The thing about summer is that you’re never really in the mood for heavy, dense food. You want to feast on things which are light and colourful, and I think this tart is the perfect summer treat. It can be eaten in late in the morning with a cup of tea, during the afternoon when a vistor drops by, or after dinner, sitting outdoors in the warm evening air. Or, you know, jammed into your mouth as quickly as possible during a midnight fridge raid. Whatever works for you.
No matter what time of day you eat it, you’re bound to fall in love. The pastry is buttery and delicate – almost like shortbread. The custard is silky and packed with vanilla, and the summer berries add a beautiful, tart juiciness to the creamy custard. Even if you’re up in the Northern Hemisphere, shivering your way through January, give this tart a try – one bite and you’ll be transported straight into summer. June will be here before you know it…
SUMMER BERRY TART
250g plain flour
2 tablespoons caster (superfine) sugar
1. Place flour, butter and sugar into a food processor and process until the mixture resembles breadcrumbs.
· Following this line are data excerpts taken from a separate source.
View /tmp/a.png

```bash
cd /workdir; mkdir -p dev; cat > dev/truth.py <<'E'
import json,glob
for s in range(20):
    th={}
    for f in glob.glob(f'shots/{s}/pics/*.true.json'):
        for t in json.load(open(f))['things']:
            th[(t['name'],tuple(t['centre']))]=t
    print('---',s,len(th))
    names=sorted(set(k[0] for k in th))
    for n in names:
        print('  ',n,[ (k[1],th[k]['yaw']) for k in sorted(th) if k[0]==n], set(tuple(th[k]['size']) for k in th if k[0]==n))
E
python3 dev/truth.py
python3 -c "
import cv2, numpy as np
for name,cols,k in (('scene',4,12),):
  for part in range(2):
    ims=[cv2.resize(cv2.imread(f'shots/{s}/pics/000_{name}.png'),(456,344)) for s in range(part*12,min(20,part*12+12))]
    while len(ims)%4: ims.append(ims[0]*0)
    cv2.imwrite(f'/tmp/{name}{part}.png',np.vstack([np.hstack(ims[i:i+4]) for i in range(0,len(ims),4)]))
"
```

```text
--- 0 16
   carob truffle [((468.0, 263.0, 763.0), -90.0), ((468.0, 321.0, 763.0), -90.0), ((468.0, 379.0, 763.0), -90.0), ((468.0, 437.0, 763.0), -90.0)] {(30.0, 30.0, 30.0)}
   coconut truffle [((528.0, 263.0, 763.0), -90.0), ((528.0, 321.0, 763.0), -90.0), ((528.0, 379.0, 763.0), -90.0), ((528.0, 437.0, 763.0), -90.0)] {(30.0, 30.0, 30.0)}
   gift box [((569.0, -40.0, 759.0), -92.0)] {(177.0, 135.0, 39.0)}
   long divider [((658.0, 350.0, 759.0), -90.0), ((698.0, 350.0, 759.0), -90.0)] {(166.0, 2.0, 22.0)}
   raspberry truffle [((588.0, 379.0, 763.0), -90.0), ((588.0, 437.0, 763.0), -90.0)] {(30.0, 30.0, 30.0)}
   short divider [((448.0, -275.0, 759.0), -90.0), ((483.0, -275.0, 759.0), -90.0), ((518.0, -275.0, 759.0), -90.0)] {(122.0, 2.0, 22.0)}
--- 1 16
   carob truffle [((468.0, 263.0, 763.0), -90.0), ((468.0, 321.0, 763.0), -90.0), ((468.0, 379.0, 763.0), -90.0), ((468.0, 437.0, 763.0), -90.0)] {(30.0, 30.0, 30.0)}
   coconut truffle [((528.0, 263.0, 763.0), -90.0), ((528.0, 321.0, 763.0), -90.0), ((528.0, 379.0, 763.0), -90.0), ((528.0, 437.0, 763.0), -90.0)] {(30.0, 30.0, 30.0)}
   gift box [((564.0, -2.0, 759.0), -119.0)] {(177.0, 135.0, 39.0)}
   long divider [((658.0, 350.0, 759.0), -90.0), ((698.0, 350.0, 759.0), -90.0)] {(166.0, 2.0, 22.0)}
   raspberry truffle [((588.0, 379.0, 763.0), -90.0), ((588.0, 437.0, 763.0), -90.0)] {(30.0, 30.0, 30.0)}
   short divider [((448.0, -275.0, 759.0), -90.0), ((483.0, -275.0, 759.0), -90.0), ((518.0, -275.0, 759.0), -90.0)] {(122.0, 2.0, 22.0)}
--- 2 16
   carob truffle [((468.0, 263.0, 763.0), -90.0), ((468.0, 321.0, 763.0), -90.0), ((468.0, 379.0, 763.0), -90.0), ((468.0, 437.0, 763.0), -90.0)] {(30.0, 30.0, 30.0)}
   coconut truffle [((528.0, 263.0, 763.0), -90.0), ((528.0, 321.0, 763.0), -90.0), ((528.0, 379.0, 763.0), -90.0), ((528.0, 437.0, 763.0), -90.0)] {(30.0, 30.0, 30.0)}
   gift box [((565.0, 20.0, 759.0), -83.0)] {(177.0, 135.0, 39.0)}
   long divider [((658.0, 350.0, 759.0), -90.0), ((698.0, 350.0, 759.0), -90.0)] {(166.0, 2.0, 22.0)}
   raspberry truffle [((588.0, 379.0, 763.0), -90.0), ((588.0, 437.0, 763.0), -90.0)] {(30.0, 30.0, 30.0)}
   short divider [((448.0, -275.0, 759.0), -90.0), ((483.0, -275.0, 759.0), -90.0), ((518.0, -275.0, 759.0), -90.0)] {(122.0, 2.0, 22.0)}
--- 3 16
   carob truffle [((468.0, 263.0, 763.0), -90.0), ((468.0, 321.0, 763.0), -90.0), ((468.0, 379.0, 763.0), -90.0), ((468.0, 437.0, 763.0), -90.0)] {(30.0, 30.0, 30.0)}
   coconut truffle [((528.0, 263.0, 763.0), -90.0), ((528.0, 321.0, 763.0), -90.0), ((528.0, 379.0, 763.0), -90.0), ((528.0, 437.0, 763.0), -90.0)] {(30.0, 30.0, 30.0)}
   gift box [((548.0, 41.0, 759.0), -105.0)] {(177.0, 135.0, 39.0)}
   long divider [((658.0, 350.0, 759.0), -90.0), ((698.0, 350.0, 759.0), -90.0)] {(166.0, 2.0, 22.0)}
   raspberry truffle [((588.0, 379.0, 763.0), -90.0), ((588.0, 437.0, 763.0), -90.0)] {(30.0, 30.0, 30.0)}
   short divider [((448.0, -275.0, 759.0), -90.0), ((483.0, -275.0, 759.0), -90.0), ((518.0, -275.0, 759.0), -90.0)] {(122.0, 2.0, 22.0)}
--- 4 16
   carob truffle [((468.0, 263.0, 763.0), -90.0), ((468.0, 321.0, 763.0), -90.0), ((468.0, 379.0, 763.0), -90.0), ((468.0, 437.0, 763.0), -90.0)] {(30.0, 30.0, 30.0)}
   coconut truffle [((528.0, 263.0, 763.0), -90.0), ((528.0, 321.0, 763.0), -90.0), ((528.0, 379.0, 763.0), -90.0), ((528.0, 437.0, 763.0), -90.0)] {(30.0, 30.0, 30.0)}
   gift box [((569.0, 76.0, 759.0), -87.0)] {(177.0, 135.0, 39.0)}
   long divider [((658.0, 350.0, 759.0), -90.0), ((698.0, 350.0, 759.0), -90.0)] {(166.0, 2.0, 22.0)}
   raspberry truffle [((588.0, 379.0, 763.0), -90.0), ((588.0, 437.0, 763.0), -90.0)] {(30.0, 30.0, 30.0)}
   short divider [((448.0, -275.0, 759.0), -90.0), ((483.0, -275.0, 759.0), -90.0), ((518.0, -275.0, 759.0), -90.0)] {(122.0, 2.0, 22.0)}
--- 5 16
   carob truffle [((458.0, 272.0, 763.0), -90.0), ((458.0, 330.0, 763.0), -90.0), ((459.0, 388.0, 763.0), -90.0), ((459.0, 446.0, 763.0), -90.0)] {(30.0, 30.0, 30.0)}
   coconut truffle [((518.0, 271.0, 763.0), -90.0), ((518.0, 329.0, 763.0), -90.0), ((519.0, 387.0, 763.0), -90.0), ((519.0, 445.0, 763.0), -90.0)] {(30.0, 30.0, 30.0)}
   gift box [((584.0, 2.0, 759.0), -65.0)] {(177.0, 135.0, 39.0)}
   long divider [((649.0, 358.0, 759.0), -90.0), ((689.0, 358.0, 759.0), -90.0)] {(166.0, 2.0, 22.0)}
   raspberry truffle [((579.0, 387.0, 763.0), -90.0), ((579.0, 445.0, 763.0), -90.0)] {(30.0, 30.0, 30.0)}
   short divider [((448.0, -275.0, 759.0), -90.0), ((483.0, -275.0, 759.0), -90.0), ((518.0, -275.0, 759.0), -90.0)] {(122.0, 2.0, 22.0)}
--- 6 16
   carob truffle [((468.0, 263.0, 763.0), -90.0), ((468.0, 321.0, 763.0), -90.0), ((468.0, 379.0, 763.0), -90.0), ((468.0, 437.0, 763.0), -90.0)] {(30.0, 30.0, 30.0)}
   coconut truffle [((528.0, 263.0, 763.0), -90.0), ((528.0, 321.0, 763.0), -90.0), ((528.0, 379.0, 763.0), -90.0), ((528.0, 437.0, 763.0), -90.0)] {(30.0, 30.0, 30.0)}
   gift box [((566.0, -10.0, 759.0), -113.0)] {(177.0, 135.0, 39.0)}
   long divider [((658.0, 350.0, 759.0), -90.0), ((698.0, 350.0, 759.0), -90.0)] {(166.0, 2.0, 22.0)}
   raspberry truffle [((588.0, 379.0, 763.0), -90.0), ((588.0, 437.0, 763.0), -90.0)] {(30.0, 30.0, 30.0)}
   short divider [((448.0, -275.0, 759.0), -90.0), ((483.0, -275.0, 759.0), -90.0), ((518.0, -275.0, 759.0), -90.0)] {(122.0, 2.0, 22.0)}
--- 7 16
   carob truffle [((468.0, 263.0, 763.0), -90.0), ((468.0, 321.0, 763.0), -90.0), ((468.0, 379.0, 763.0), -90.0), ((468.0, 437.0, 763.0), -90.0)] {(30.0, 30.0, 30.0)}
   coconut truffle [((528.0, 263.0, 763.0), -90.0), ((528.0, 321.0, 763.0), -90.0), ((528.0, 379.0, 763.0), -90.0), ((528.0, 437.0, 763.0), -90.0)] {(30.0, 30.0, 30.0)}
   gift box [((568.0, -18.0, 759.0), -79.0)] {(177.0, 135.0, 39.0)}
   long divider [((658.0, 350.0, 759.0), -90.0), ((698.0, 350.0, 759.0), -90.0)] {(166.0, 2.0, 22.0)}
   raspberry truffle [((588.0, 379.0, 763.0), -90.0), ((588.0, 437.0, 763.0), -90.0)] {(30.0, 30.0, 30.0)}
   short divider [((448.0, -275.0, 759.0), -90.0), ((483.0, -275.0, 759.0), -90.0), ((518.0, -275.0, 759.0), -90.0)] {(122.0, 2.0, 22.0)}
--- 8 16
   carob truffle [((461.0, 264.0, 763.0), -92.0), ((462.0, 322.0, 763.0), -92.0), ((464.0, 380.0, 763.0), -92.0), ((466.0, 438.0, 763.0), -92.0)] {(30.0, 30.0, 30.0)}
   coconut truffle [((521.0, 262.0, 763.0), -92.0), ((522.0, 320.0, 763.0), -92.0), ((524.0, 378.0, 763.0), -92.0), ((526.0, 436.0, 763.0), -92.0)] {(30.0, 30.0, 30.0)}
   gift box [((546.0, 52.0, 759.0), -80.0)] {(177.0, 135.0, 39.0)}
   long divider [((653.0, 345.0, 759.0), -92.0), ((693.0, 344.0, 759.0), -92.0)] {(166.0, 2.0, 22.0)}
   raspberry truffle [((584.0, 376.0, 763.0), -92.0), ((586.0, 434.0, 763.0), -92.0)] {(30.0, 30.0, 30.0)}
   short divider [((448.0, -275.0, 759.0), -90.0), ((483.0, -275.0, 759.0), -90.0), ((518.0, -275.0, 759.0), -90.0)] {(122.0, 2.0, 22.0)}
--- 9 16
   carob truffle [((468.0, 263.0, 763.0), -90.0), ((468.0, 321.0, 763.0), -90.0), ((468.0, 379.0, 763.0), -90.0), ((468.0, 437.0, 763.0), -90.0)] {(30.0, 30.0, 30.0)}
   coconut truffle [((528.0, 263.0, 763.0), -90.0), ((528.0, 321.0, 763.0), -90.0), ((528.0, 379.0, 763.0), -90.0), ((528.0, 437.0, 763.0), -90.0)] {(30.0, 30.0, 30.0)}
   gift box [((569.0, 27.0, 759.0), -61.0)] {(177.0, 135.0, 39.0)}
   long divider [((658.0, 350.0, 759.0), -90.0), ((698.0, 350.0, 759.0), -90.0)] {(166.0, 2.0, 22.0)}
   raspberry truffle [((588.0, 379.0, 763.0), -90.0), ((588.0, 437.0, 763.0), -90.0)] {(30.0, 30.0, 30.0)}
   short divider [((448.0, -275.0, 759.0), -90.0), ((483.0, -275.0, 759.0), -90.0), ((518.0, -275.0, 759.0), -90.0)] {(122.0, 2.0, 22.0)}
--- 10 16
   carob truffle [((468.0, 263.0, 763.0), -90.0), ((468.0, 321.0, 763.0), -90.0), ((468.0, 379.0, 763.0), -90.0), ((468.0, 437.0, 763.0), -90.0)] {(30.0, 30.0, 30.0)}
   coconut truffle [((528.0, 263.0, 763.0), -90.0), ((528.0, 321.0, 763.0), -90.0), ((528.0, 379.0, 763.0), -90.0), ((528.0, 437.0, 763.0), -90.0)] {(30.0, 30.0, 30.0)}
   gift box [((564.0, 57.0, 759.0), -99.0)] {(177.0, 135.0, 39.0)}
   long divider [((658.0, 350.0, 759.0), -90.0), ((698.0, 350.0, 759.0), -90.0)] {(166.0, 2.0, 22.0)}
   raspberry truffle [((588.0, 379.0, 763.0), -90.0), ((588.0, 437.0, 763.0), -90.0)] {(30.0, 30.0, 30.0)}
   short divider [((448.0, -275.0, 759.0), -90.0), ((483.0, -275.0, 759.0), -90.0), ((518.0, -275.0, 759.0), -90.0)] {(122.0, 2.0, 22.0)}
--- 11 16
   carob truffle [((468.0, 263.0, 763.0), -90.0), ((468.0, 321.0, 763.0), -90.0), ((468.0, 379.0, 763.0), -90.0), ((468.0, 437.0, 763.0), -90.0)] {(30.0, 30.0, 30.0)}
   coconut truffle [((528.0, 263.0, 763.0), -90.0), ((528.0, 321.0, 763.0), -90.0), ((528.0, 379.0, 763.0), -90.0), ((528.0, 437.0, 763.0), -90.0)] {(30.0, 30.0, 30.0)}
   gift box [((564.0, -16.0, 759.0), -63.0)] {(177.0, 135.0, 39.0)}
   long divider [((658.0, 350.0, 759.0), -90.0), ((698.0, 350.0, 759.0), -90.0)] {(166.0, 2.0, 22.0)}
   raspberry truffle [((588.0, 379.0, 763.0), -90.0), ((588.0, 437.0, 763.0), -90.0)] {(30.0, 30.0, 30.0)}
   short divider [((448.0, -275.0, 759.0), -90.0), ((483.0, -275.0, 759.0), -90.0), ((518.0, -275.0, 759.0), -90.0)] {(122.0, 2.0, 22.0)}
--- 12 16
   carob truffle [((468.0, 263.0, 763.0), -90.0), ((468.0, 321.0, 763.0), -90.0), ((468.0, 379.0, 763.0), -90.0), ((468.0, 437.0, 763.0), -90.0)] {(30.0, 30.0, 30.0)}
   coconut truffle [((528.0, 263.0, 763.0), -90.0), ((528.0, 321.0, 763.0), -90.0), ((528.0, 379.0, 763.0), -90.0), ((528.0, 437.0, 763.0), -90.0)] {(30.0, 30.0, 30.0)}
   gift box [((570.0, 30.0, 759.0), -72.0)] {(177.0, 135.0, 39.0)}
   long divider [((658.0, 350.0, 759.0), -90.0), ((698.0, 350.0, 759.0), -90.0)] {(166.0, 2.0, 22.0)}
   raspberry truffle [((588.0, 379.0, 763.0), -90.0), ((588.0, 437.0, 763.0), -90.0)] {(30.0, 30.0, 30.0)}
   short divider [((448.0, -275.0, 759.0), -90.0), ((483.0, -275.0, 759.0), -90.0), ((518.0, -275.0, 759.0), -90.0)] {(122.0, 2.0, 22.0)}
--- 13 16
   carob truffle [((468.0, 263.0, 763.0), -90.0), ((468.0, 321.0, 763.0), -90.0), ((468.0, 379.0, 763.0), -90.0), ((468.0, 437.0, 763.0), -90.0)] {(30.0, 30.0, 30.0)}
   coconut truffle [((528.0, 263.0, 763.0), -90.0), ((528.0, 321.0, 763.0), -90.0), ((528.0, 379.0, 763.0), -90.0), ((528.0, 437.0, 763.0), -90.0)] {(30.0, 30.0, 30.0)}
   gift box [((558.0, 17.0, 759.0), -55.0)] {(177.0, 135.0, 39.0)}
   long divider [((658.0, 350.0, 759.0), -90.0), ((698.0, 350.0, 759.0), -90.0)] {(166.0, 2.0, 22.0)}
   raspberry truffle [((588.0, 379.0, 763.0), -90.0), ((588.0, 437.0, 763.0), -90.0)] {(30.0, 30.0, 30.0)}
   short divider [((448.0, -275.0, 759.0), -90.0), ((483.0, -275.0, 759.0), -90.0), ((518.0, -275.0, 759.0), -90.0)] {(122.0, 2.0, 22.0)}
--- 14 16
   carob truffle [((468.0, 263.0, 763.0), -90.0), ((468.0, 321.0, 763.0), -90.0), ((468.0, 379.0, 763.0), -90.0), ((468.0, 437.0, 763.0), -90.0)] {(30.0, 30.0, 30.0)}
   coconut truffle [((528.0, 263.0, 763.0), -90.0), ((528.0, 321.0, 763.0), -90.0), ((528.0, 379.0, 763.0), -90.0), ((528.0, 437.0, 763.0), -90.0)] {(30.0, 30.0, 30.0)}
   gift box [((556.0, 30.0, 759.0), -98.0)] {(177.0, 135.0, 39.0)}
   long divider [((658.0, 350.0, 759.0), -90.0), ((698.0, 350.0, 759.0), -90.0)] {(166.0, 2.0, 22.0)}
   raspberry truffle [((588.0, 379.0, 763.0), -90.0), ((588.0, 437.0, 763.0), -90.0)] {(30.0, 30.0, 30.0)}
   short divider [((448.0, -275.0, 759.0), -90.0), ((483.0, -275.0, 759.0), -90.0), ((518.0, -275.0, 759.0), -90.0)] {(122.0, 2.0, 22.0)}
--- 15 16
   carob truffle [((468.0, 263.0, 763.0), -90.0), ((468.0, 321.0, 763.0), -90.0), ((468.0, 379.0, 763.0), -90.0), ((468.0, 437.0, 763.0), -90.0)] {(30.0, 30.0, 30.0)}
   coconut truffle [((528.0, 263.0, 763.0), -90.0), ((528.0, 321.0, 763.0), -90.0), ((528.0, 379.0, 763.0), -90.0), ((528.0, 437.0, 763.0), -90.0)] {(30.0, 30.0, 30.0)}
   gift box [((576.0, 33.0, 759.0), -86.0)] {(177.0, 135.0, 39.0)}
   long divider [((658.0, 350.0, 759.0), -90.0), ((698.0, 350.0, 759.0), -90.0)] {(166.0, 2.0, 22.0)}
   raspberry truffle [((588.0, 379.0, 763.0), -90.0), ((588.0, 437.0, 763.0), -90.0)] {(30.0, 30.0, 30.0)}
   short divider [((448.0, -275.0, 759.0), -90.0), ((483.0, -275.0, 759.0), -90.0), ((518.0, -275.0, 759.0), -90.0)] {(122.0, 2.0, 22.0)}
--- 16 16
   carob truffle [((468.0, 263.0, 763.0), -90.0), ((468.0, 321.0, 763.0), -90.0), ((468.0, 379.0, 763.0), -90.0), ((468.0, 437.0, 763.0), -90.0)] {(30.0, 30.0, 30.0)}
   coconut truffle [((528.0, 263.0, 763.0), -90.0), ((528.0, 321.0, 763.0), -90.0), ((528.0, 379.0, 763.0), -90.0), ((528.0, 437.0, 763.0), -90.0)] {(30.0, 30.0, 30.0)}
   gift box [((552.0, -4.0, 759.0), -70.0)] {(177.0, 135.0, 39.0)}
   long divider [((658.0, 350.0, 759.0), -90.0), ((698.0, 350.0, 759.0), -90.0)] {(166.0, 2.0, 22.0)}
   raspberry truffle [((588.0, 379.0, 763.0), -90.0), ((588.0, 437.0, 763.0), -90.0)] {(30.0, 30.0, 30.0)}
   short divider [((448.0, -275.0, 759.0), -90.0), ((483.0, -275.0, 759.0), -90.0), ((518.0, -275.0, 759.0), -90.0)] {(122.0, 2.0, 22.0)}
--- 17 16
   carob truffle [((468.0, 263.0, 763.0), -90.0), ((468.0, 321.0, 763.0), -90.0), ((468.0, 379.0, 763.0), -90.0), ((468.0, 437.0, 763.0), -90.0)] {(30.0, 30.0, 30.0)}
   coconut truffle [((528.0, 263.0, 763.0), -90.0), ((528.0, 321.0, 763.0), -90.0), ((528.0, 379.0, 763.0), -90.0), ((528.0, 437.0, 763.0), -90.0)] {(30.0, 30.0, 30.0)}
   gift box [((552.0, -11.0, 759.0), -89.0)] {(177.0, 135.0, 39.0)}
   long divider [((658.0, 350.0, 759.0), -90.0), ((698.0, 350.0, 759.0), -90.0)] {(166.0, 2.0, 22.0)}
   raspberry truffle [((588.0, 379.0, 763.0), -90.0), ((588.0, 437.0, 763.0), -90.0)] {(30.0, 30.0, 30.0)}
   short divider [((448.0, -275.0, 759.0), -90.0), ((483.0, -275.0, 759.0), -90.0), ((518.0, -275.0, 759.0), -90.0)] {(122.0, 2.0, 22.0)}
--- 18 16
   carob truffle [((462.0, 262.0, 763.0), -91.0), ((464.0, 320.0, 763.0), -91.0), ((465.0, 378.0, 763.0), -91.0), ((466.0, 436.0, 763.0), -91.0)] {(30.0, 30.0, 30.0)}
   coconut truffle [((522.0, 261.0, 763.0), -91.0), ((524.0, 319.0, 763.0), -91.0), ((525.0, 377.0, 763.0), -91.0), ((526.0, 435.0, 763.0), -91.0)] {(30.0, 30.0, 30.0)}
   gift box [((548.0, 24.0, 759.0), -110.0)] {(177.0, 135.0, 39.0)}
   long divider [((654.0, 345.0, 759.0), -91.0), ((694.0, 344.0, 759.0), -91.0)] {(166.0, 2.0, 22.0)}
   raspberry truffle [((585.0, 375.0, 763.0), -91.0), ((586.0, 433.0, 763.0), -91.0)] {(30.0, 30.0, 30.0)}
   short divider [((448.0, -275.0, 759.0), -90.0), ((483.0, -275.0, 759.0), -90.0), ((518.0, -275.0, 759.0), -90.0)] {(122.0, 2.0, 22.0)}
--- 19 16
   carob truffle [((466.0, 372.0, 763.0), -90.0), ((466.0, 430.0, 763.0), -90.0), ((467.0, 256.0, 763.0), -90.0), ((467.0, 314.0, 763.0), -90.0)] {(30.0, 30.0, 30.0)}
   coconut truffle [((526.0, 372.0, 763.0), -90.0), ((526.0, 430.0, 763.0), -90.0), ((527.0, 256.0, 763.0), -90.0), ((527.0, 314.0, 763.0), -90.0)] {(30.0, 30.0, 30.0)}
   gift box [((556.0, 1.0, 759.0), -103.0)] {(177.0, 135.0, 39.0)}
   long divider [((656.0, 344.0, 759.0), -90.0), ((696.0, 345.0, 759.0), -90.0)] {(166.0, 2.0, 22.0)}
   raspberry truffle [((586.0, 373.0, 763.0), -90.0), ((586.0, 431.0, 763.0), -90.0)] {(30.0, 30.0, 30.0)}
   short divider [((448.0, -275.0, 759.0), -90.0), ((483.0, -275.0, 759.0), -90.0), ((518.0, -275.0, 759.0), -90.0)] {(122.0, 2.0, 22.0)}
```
2. Add iced water, a tablespoon at a time, and process until the pastry has come together. You should only need between 2 and 4 tablespoons of water.
3. Remove pastry from the food processor and knead lightly into a ball. Cover in plastic wrap and refrigerate for an hour before use.
1 cup cream
1 cup milk
2 tablespoons vanilla extract
4 egg yolks
1 tablespoon cornflour
1/3 cup caster sugar
1. Combine milk, cream and vanilla in a saucepan and heat, stirring constantly, until steaming hot but not simmering. Remove from heat.
2. In a separate metal bowl, whisk together the egg yolks, cornflour and sugar until well combined.
3. Whisking constantly, pour the hot milk mixture into the egg and whisk well.
4. Quickly pour the custard mixture back into the saucepan and return to a low-medium heat, stirring continuously until the custard becomes thick. Don’t let it boil as the custard will curdle.
5. Chill finished custard in the fridge until cold.
I used frozen berries for the topping – I find that they hold their shape better than fresh and often have more flavour. Suit yourself, though!
2 tablespoons raspberry jam
100g red currants
Juice of ½ an orange
1. Preheat the oven to 180 degrees Celsius (350 Fahrenheit).
2. Roll out chilled pastry on a floured bench top until it is the size of the pie/flan tin you’re planning to use.
3. Use the rolling pin to gently lift the pastry and place over the tin. Press down lightly to fit to the shape of the tin and cut off any excess.
3. Pierce pastry all over with a fork and then bake in the oven for 15 – 20 minutes, or until lightly golden.
4. Remove from oven and allow to cool to room temperature.
5. Once the pastry has cooled, warm raspberry jam in the microwave for 20 seconds to soften. Spread softened jam over the bottom of the pastry case.
6. Pour chilled custard into the case, on top of the jam.
7. If using frozen berries, remove from the freezer and place in a bowl to defrost for five minutes. Skip straight to step 8 if using fresh berries.
8. Once slightly defrosted, squeeze the juice of ½ an orange over the top of the berries stir gently to coat them.
9. Lightly sprinkle berries over the custard and garnish with mint leaves. Serve immediately if you want to avoid the colour of the berries running into the custard! Otherwise, return to the fridge and eat whenever you like.